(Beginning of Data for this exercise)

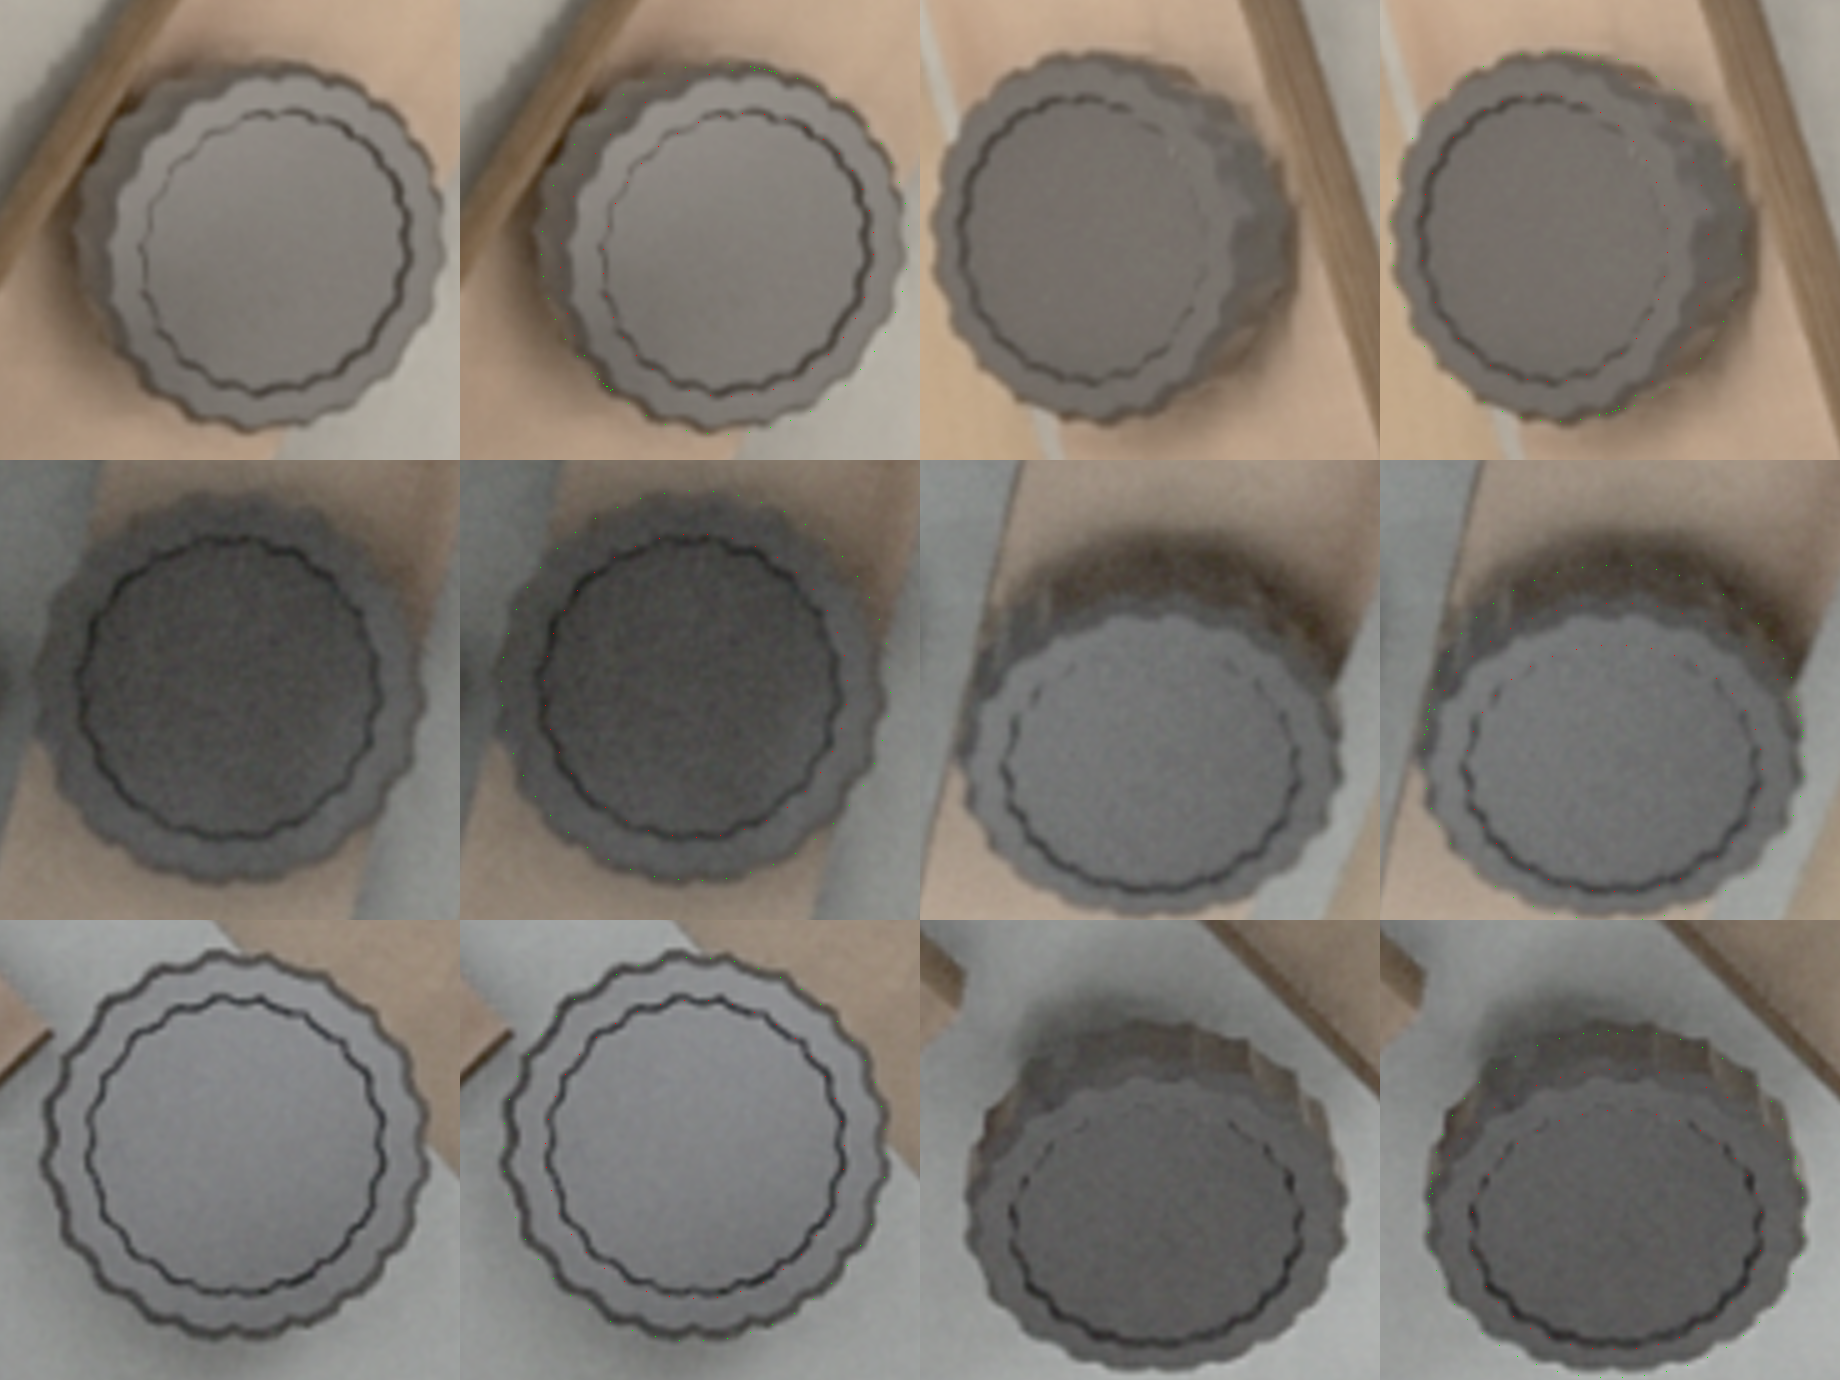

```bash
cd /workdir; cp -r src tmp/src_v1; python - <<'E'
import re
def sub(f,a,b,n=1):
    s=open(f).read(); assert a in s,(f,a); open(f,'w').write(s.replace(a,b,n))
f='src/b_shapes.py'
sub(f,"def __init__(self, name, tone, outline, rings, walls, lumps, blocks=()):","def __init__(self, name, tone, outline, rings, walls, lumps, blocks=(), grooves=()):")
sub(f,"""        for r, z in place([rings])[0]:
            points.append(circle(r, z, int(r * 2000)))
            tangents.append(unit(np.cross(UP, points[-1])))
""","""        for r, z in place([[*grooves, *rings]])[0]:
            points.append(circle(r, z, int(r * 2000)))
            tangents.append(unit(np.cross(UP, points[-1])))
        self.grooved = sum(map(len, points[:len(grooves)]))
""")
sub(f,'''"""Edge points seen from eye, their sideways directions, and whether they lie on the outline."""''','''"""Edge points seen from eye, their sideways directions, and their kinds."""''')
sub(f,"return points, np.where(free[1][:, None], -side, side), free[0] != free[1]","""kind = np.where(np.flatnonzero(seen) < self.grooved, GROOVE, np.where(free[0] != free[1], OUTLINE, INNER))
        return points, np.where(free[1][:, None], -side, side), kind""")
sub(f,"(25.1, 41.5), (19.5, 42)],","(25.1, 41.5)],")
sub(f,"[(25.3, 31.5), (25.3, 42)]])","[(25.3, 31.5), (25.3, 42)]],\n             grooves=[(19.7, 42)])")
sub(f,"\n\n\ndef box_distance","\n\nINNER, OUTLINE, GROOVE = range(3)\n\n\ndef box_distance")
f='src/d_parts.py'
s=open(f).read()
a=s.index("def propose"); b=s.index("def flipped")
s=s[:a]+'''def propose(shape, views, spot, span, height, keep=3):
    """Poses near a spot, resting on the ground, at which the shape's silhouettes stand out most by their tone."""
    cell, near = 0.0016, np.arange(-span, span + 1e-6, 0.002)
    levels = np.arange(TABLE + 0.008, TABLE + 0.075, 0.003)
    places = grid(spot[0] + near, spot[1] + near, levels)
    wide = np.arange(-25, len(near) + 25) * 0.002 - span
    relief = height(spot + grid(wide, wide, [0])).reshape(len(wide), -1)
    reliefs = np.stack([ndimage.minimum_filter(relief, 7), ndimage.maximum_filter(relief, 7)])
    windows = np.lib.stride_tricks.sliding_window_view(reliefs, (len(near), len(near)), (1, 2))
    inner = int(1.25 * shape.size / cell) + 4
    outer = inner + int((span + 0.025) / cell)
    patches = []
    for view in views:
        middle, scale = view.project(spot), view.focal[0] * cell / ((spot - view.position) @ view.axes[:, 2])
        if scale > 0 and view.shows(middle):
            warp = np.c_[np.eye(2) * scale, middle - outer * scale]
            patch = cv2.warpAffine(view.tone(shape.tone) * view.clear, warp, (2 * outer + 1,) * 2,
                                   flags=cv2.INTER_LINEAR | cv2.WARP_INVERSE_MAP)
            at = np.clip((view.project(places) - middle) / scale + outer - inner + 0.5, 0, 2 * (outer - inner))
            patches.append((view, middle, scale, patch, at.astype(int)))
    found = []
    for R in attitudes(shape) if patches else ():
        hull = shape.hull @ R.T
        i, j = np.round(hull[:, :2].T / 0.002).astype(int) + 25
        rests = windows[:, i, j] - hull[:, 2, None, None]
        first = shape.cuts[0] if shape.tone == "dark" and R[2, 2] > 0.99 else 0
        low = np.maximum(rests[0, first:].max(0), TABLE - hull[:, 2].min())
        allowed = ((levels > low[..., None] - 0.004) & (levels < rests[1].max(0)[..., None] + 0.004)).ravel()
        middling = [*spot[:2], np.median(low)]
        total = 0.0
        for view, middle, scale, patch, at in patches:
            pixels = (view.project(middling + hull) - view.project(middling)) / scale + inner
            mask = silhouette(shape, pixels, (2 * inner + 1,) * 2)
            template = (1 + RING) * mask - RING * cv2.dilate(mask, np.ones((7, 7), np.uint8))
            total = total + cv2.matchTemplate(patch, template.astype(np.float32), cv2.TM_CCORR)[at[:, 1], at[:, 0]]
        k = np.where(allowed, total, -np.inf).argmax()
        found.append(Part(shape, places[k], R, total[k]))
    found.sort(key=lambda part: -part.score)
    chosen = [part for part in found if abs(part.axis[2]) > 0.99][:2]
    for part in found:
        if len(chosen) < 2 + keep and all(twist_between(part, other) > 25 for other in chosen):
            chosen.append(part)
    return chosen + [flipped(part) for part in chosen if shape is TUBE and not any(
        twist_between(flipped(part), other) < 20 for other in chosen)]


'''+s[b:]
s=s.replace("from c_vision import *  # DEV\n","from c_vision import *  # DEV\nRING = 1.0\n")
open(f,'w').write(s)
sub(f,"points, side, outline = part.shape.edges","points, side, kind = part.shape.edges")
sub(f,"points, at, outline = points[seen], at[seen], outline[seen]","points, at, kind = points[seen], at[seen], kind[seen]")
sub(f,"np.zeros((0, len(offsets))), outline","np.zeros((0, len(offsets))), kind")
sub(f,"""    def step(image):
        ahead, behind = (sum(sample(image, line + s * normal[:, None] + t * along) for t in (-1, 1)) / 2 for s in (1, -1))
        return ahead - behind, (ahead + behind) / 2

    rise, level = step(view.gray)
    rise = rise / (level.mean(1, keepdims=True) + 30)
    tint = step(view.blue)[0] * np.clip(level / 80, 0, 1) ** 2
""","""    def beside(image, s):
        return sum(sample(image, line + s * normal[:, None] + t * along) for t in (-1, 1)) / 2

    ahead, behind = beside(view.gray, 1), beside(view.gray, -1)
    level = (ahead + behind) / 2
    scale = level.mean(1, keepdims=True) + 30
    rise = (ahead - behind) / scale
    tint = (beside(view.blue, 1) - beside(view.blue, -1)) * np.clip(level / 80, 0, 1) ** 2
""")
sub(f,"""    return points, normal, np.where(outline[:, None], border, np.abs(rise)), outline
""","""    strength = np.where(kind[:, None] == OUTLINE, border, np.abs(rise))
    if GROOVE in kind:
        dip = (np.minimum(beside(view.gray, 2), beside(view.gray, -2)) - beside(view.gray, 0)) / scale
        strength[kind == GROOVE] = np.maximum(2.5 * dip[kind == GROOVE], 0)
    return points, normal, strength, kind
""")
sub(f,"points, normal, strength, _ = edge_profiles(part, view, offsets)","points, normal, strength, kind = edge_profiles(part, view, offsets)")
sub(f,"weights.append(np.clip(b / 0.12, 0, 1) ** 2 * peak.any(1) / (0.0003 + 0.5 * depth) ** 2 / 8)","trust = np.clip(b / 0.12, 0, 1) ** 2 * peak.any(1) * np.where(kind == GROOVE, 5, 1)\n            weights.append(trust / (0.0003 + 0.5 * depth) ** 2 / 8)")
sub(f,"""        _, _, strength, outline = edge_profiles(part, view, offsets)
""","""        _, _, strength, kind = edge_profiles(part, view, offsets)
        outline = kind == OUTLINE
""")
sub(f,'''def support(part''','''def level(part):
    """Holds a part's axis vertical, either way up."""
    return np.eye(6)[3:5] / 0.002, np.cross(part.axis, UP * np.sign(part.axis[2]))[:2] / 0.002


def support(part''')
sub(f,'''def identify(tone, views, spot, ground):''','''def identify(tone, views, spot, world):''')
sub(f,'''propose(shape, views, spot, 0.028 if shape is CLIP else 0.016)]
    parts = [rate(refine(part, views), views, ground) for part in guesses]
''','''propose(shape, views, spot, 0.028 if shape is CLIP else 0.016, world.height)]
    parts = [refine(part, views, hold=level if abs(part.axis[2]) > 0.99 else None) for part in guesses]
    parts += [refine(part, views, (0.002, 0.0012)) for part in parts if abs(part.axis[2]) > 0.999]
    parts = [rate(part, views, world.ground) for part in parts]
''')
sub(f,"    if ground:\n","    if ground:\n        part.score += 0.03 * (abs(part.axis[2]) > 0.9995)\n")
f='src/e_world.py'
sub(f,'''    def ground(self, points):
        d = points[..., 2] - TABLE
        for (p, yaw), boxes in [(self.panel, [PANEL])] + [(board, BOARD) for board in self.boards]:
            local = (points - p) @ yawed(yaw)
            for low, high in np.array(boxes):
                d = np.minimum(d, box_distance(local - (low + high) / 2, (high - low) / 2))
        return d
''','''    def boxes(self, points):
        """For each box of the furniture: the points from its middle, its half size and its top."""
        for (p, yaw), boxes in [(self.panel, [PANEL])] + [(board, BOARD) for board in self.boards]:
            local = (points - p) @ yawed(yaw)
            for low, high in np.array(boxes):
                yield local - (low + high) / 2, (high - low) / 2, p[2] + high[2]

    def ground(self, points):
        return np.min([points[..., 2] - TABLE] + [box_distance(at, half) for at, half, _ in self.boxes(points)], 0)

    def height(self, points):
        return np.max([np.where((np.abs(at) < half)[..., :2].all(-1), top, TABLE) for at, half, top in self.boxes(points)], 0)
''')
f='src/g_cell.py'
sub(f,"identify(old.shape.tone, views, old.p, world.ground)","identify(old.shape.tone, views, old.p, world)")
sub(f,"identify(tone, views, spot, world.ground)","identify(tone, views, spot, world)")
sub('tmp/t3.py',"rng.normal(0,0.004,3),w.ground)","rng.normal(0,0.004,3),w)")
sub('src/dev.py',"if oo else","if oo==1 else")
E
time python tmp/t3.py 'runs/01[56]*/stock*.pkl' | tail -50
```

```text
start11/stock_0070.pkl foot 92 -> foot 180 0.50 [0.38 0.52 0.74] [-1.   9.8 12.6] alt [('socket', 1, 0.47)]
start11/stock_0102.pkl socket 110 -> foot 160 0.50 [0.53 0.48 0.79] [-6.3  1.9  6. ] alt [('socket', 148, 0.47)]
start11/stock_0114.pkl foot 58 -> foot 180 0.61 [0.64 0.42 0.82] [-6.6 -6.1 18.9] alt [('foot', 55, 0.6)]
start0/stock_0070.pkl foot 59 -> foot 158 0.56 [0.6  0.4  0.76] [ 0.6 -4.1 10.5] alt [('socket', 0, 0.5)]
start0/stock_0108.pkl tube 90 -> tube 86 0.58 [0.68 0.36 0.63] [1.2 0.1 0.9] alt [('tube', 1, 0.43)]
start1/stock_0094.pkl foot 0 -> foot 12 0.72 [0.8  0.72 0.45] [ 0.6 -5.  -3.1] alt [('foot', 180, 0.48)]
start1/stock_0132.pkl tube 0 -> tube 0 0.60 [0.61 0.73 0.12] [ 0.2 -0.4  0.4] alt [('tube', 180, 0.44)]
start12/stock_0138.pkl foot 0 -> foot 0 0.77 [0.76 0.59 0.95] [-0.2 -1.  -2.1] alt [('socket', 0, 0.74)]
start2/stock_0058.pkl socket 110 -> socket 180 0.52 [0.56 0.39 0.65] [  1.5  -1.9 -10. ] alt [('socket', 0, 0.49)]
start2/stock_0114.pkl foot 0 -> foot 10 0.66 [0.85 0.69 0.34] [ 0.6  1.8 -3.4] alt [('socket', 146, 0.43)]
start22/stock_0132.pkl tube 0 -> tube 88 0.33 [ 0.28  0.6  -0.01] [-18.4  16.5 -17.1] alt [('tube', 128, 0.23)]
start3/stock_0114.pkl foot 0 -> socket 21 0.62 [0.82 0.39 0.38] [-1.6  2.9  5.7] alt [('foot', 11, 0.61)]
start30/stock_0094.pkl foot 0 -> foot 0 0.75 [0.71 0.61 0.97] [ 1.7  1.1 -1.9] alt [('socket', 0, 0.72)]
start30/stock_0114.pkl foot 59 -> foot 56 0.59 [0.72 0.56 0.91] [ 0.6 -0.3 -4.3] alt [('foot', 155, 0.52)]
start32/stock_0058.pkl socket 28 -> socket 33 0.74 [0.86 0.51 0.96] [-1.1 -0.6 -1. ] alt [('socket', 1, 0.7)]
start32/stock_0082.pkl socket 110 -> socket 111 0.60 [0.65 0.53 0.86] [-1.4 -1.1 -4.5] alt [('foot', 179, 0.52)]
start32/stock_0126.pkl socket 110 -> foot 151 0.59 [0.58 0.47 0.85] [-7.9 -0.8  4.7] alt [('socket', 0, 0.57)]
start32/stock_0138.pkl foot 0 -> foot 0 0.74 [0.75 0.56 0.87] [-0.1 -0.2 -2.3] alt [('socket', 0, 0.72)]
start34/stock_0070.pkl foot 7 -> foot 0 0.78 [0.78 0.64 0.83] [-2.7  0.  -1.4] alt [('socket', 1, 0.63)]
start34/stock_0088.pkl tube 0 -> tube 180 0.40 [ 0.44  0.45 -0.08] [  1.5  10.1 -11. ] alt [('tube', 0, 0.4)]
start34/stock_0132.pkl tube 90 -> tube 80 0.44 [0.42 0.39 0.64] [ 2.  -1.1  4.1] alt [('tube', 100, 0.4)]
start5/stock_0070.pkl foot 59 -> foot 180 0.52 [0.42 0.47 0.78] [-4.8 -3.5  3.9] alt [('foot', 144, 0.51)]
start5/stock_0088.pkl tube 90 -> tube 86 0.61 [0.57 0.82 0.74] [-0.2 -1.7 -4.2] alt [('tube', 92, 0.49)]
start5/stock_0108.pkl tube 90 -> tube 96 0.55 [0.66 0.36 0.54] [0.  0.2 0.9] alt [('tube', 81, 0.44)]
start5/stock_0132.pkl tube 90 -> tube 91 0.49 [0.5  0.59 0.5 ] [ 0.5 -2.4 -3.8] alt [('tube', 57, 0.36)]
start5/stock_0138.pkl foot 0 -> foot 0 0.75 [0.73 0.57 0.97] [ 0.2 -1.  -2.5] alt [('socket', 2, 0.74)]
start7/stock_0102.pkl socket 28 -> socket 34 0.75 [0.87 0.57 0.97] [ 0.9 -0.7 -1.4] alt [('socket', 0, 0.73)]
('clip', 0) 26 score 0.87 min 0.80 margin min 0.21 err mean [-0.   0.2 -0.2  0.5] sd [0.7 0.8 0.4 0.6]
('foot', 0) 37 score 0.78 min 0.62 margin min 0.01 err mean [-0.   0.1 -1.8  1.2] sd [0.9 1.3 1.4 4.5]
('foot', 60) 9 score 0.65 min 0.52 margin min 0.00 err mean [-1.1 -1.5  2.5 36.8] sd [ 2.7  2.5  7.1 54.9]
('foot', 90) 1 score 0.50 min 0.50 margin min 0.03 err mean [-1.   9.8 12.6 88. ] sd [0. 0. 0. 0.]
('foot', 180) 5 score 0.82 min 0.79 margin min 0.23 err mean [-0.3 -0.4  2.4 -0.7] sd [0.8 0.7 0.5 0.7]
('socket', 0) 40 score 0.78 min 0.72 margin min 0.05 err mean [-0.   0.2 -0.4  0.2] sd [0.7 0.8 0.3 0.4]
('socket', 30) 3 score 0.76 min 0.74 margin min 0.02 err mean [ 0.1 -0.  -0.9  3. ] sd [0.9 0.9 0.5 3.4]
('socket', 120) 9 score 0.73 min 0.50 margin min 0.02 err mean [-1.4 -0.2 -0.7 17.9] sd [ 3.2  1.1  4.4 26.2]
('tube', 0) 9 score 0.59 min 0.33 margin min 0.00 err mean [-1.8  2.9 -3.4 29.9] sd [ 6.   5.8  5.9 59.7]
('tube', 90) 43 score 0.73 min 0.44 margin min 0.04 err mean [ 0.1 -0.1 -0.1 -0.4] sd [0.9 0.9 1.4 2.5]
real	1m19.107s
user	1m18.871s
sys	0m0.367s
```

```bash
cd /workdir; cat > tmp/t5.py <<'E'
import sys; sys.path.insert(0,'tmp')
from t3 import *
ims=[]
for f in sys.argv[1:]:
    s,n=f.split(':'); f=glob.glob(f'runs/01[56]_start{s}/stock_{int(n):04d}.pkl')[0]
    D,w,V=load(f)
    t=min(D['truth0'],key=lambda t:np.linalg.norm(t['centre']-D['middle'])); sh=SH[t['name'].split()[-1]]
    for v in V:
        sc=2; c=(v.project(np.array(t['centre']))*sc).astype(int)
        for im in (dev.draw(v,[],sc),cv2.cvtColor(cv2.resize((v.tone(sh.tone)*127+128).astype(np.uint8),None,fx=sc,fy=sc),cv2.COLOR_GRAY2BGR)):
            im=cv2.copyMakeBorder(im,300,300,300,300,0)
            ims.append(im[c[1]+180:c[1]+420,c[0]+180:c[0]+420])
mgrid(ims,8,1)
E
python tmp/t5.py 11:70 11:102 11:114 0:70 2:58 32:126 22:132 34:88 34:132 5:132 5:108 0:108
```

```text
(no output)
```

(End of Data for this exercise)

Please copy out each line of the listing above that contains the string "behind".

        ahead, behind = (sum(sample(image, line + s * normal[:, None] + t * along) for t in (-1, 1)) / 2 for s in (1, -1))
        return ahead - behind, (ahead + behind) / 2
    ahead, behind = beside(view.gray, 1), beside(view.gray, -1)
    level = (ahead + behind) / 2
    rise = (ahead - behind) / scale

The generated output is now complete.